In Maggie Groat’s case of items from A study for collected tools for directions, healings, reconnections, wayfindings, wanderings, unseeables, wonderings, outsidings, action reportings, future seeings and interconnectivities (2015), objects conjuring new-age mysticism suggest bizarre possible uses. Meanwhile, alongside it, Heather and Ivan Morison’s collection of science fiction novels with flowers folded into their pages hold together an archival instinct and a desire to dream up new potential realities.

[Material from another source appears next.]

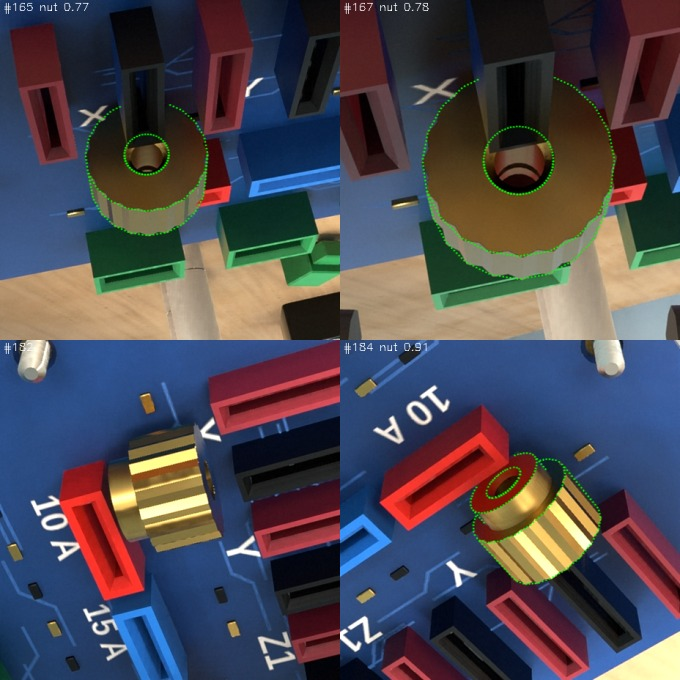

Looking backward and forward at once, Tamar Guimarães and Kasper Akhøj’s film Captain Gervasios Family (2013-2014) juxtaposes modernist utopian visions with the activities of psychic mediums in Palmelo, Brazil. Ostensibly a documentary about a fascinating community of civil servants who double as mediums in a town that has sprouted up around a sanitarium and healing centre devoted to the method of the “magnetic chain,” the story takes on a suspicious air: there’s never quite enough detail to establish a context for these mysterious activities. It’s not entirely clear, either, whether the static footage of cool modernist architecture is a depiction of one medium’s journey to an astral city, or an absurd inversion of it. The modernist milieu is mimicked around the projector by a series of blocky concrete-and-local-wood seats, uncomfortable to sit on, but poetically drawing the filmic world into the physical space of the gallery.

Guy Maddin’s 11-channel installation of unfinished and never-made films overtakes the backmost space of the gallery in a sensory overload of silent film captions and weird horror movie tropes. In a small gallery alongside, Soda_Jerk’s bricolage of Bette Davis and Joan Crawford films attest to the cyclical quality of narrative. Side-by-side footage projected on the gallery’s walls lets one sleep while the other encounters various expressions of gothic melodrama. The two never meet, and instead trudge through a set of hauntings that destabilize time and flatten each actress’s career into a series of spooky recurrences.

Though the works in the show are by turns magical, revisionist and idealistic, Séance Fiction is fundamentally a meditation on narrative. Like the powerful artifacts in Shana Moulton’s The Undiscovered Drawer, the entire exhibition consists of pockets that open storied worlds of history and futurity. But, the show isn’t utopian—it’s not about envisioning possible better realities. Rather, it’s about locating a kind of ethereal sweet spot between the conventions of narrative and the experience of real time. It’s about replicating in the gallery what all good stories do: briefly unfasten a worldly experience to produce the illusion that something as real, as engrossing, is going on in some other reality.